HMOX1 related miRNAs
In Fig. 3A and 14 candidate miRNAs might affect HMOX1 expression in HCC. We therefore used qPCR to quantify their expressed pattern in THLE2 and Huh7 (Fig. 3B). Among them, compared the normal liver cell line, miR-328-3p was obviously lowly expressed in HCC cell. Furthermore, compared other group, miR-328-3p mimic significantly reduced HCC cell proliferation in CCK8 (Fig. 3C) and Edu assay (Fig. 3D) as well as their clonogenic ability (Fig. 3E). Consistently, the results of the Transwell experiment indicated that the number of cells crossing the chamber in the miR-328-3p mimic group was lower than that in the control group (Fig. 3F). Increasing the expression of miR-328-3p could inhibit the proliferation and migration of liver cancer cells.
Fig. 3.
HMOX1 Related miRNAs. A miRNAs networks of HMOX1. B miRNAs expression in HCC cell lines. C CCK-8 assay for miR-328-3p mimic. D Edu assay for miR-328-3p mimic, scale bar: 75 μm. E Colony formation assay for miR-328-3p mimic, scale bar: 100 μm. F Transwell assay for miR-328-3p mimic, scale bar: 100 μm. All experiments were performed in triplicate. ***P < 0.001; **P < 0.01; *P < 0.05
The mir-328-3p had a strong impact on HMOX1 in HCC
We then focused on miR-328-3p and used a dual luciferase reporter assay for miR-328-3p. As shown in Fig. 4A, these results indicated that miR-328-3p directly targeted HMOX1. Moreover, the HMOX1 gene expression level in miR-328-3p mimic significantly decreased in qPCR assay (Fig. 4B), and corresponding protein level in WB assay (Fig. 4C, D). Meanwhile, with the decreasing miR-328-3p expressed level, HMOX1 expressed level was clearly elevated (Fig. 4E, F). Overall, these finding revealed that miR-328-3p could regulate the HMOX1 expression in HCC.
Fig. 4.
miR-328-3p targeted HMOX1. A Luciferase assay between HMOX1 and miR-328-3p. B–D HMOX1 expression in overexpressing miR-328-3p HCC cells. E, F HMOX1 expression in inhibiting miR-328-3p HCC cells. All experiments were performed in triplicate. ***P < 0.001; **P < 0.01; *P < 0.05
The relationship between mir-328-3p mimic and OE-HMOX1
HMOX1 overexpression HCC cell line was successfully constructed (Fig. 5A, B). WB results indicated increased HMOX1 expression in miR-328-3p mimic and OE-HMOX1 group compared with miR-328-3p mimic group (Fig. 5C, D). There were no differences between miR-NC mimic and OE-NC groups. In miR-328-3p mimic, the results from cell proliferation assays showed a significantly lower proportion of positive cells compared miR-328-3p mimic and OE-HMOX1 group, indicating that miR-328-3p could affect HCC proliferation activity by regulating HMOX1expression (Fig. 5E, F). Moreover, in Fig. 5G, the finding from Transwell assay suggested that miR-328-3p might play a role in the process of HCC metastasis through regulating HMOX1.
Fig. 5.
The relationship between OE-HMOX1 miR-328-3p.
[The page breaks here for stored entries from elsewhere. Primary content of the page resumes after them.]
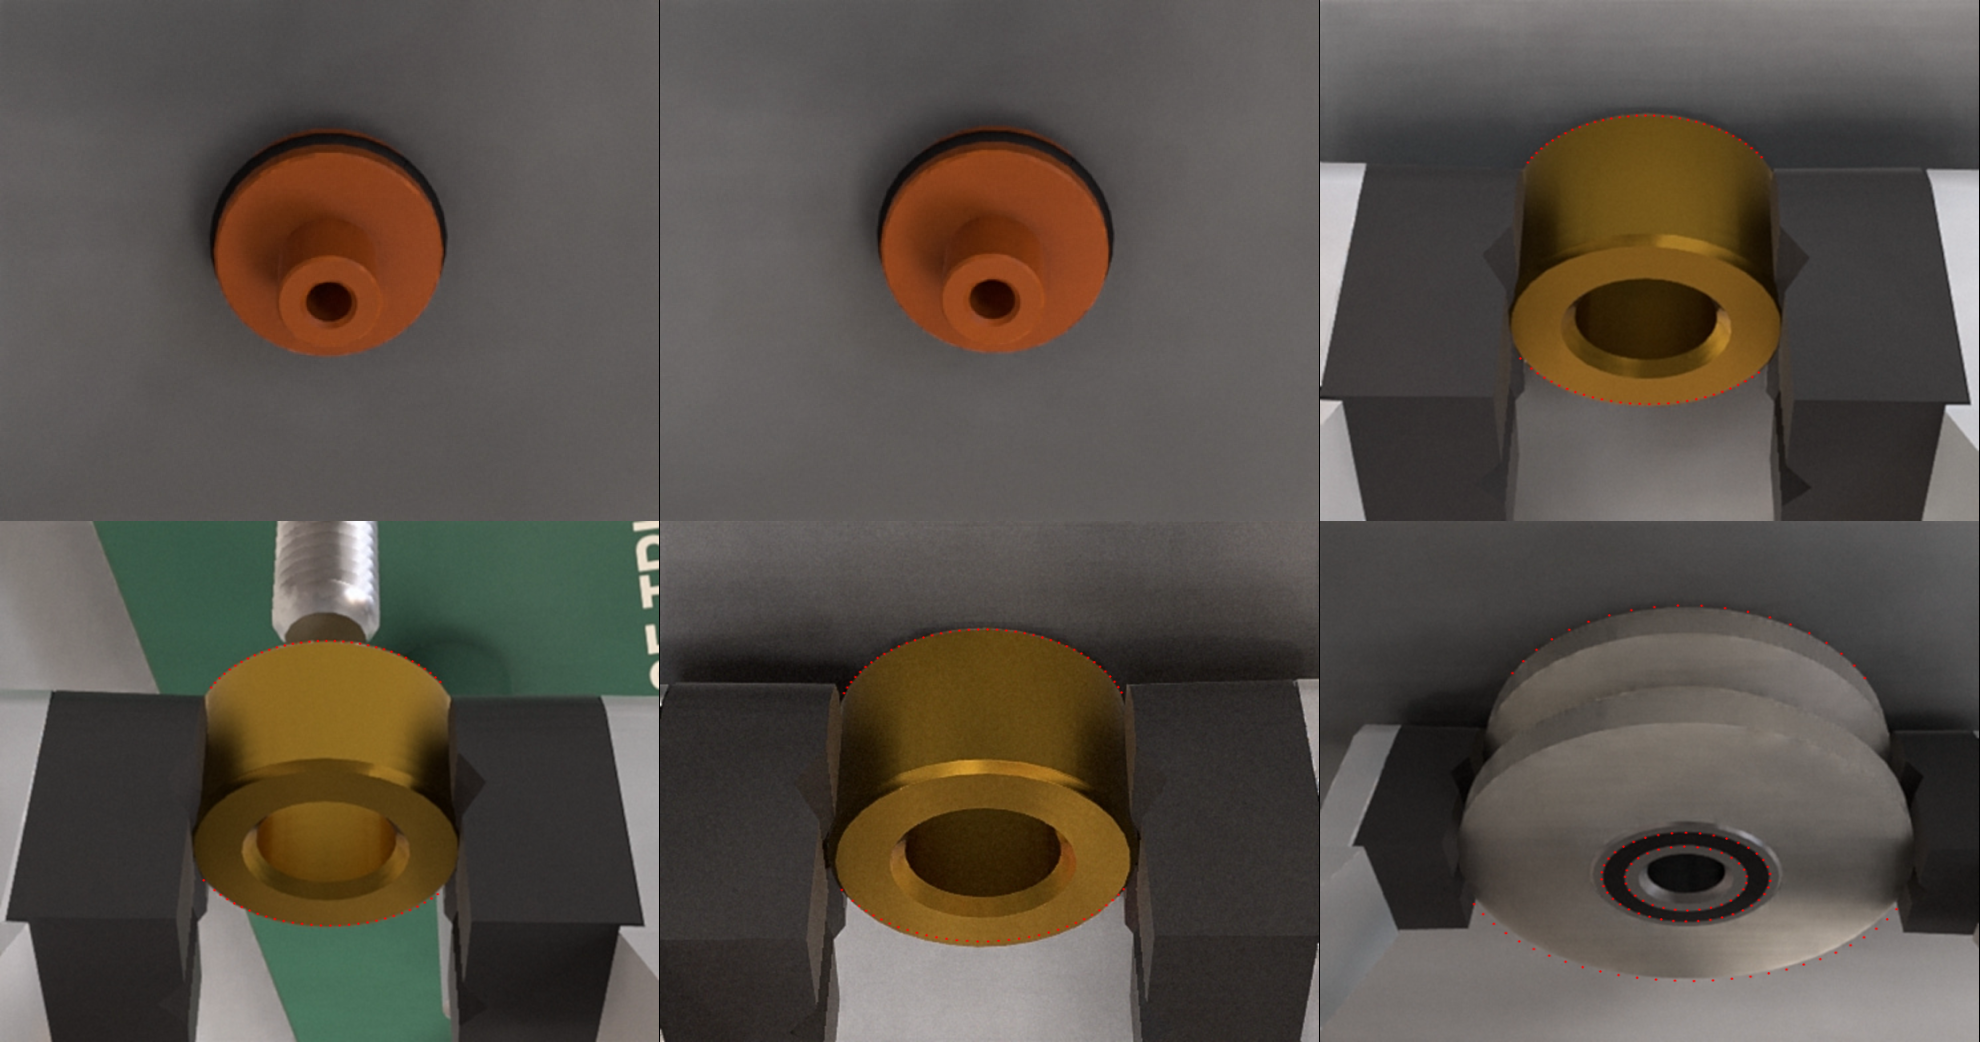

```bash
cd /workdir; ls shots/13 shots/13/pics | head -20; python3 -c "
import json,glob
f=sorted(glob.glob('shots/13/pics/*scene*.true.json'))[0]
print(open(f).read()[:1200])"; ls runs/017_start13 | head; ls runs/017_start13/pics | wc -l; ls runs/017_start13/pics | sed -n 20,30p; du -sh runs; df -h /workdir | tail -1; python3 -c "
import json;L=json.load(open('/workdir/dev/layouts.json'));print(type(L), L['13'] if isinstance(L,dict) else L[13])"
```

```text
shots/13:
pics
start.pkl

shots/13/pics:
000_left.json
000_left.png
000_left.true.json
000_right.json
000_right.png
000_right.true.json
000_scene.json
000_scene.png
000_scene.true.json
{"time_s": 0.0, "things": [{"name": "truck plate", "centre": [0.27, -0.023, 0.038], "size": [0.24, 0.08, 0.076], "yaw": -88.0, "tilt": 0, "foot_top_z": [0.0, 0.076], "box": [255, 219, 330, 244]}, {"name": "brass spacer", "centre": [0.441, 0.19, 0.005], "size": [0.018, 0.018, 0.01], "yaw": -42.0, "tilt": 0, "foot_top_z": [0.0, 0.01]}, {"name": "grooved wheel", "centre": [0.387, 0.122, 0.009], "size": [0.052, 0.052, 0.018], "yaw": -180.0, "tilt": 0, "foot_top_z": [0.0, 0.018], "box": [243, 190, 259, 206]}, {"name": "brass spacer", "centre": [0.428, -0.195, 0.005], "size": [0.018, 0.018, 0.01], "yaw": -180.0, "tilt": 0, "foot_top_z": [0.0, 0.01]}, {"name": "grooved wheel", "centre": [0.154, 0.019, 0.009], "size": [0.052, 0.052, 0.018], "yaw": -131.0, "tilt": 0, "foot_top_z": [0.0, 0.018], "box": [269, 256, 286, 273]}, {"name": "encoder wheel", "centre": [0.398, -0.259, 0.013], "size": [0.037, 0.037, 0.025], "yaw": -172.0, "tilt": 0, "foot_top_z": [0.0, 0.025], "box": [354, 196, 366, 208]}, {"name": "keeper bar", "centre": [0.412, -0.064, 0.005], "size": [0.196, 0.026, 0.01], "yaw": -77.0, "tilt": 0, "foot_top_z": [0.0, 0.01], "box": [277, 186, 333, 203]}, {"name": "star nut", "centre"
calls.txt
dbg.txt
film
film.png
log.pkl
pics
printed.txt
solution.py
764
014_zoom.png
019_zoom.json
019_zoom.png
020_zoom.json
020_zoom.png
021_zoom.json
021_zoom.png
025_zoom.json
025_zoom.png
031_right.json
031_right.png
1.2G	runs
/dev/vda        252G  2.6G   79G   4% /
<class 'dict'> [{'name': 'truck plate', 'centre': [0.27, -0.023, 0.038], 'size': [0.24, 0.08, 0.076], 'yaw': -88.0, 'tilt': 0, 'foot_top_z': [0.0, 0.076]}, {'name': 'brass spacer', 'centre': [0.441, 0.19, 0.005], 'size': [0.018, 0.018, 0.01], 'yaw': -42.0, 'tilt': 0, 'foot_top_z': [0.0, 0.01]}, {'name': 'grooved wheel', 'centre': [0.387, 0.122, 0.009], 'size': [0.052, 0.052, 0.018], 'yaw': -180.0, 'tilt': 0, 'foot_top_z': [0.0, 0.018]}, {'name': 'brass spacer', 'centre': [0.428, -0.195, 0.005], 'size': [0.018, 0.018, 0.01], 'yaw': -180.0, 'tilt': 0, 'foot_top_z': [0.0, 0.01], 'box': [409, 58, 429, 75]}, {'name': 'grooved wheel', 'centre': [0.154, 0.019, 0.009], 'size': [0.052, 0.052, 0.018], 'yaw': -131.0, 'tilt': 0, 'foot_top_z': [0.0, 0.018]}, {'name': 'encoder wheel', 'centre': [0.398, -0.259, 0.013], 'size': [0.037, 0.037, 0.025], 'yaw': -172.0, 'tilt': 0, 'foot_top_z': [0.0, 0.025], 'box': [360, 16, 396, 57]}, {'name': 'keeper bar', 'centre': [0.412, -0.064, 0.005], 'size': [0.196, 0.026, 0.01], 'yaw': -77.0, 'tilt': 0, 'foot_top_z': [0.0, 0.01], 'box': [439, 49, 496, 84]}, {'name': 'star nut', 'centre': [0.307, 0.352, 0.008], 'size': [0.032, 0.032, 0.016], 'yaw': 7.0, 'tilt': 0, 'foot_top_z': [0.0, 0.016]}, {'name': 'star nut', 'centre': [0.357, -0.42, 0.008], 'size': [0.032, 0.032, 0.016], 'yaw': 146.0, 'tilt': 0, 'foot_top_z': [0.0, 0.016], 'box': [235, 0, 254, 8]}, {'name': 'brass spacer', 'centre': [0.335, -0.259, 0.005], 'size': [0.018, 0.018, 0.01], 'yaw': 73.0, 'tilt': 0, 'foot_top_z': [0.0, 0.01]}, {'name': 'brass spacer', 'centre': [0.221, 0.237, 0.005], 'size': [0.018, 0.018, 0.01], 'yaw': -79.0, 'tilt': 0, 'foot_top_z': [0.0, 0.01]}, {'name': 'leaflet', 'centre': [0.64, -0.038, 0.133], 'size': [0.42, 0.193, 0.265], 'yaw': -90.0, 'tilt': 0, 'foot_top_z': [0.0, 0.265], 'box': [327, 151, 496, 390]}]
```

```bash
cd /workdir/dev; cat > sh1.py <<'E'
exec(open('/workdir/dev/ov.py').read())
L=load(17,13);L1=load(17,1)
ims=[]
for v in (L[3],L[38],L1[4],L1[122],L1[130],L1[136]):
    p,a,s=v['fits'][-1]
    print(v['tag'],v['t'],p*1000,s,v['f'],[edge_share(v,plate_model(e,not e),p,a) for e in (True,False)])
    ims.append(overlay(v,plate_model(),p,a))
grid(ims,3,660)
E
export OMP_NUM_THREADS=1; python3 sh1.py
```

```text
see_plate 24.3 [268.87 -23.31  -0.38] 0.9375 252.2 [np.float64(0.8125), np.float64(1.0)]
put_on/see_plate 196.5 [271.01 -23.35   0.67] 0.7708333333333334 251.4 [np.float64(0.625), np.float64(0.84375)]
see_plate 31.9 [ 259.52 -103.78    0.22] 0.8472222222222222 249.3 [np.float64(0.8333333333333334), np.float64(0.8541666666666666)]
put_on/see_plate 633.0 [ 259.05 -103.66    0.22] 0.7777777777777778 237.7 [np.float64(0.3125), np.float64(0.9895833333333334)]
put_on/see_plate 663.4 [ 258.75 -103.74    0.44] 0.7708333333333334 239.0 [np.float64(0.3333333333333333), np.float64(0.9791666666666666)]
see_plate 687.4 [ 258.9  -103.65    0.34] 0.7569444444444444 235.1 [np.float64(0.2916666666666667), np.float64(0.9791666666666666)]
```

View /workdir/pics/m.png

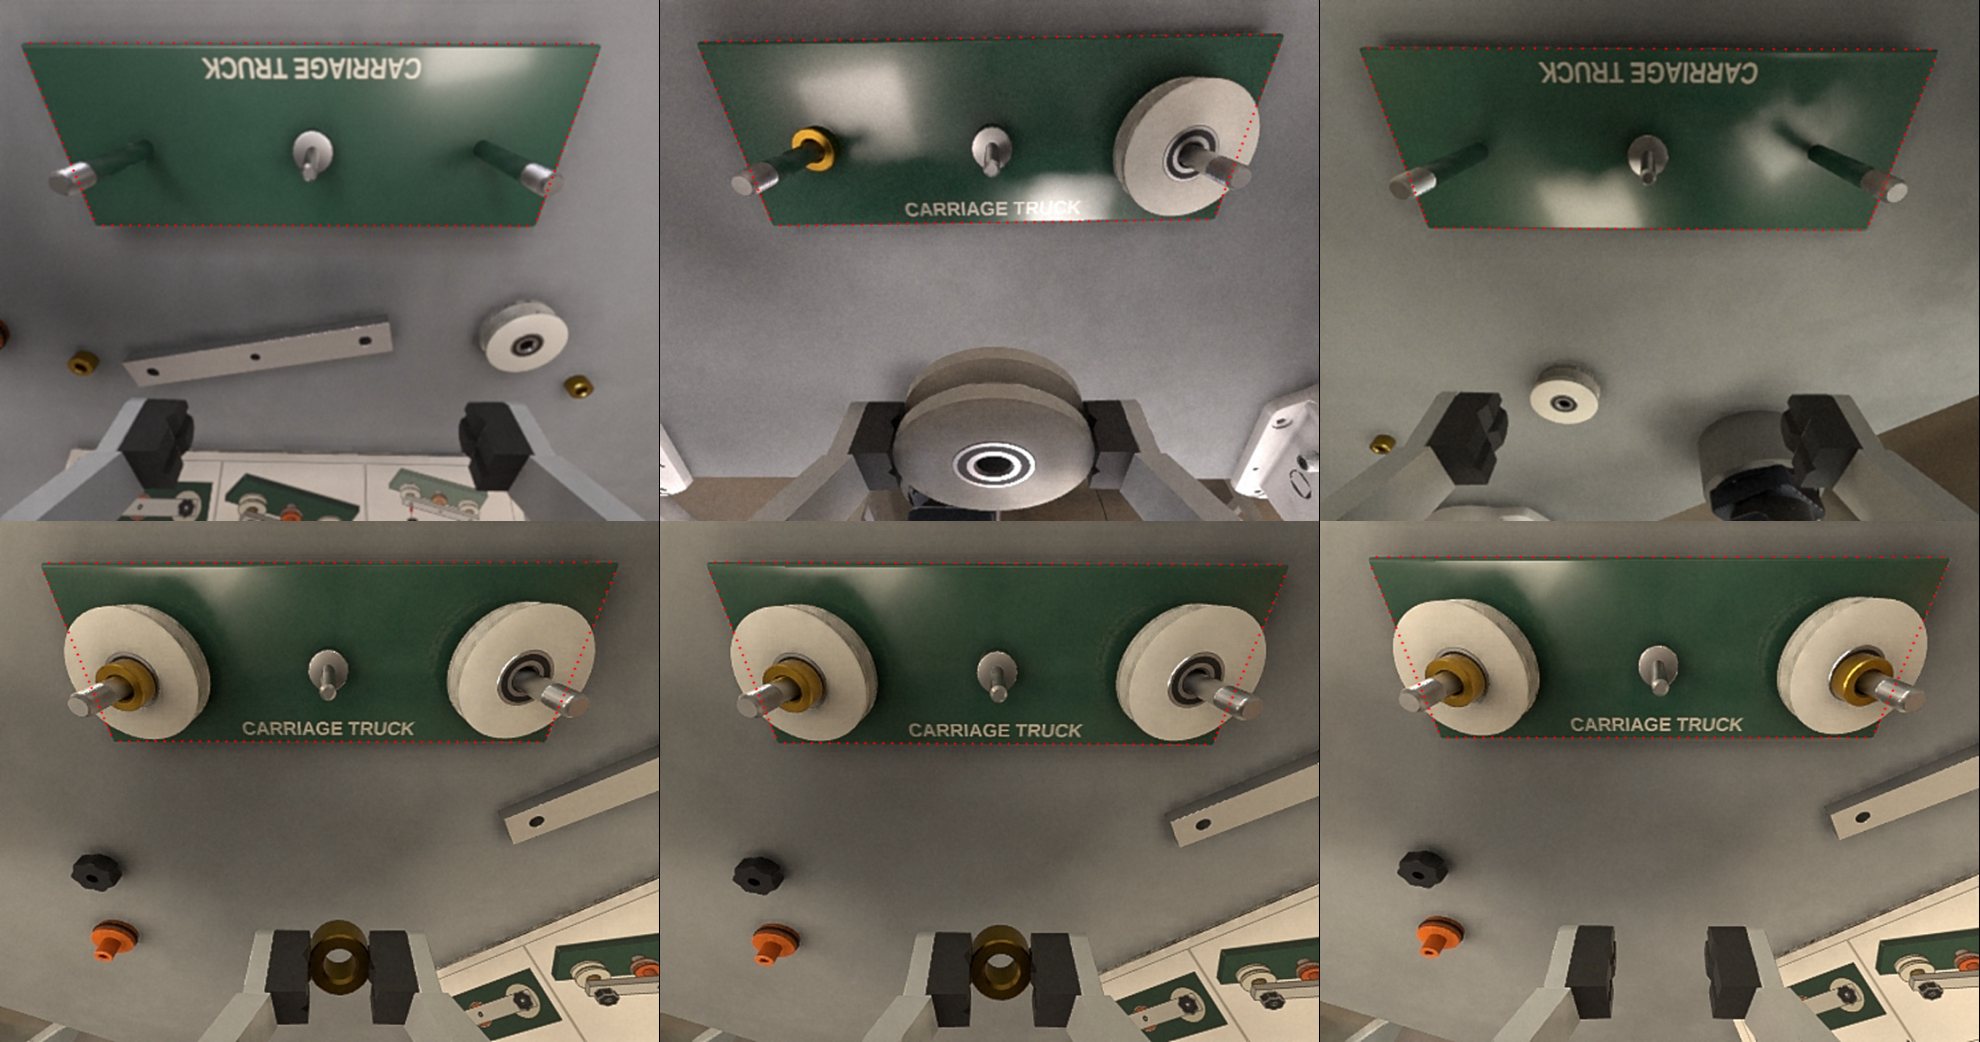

A, B HMOX1 expression in OE-HMOX1 cell lines. C, D HMOX1 expression in different cell lines. E CCK-8 assay for miR-328-3p mimic ± OE-HMOX1. F Colony formation assay for miR-328-3p mimic ± OE-HMOX1, scale bar: 100 μm. G Transwell assay for miR-328-3p mimic ± OE-HMOX1. All experiments were performed in triplicate, scale bar: 100 μm. ***P < 0.001; **P < 0.01; *P < 0.05
Discussion
HCC is characterized by intratumoral heterogeneity as well as high aggressiveness, and is considered an immunogenic tumor with multiple immune cells infiltrating the tumor [20]. Such properties invariably contribute to the refractory nature of HCC in most therapeutic strategies.For instance, TACE is recommended for unresectable HCC (uHCC) at Barcelona Clinic Liver Cancer (BCLC) stages A and B, but the outcomes of patients undergoing TACE remain heterogeneous even in the same intermediate stage [3, 4]. Therefore, it is crucial to identify predictors or models that contribute to the early identification of high risk patient, as more precise risk stratification and optimal intervention may considerably improve prognosis. Moreover, it is reported that TACE has two distinct effects on the immune response of tumors [21]. Most oncogenic gene are intricately linked to tumor development and progression of cancer. In this study, we investigated the role and relationship between HMOX1 and miR-328-3p in HCC.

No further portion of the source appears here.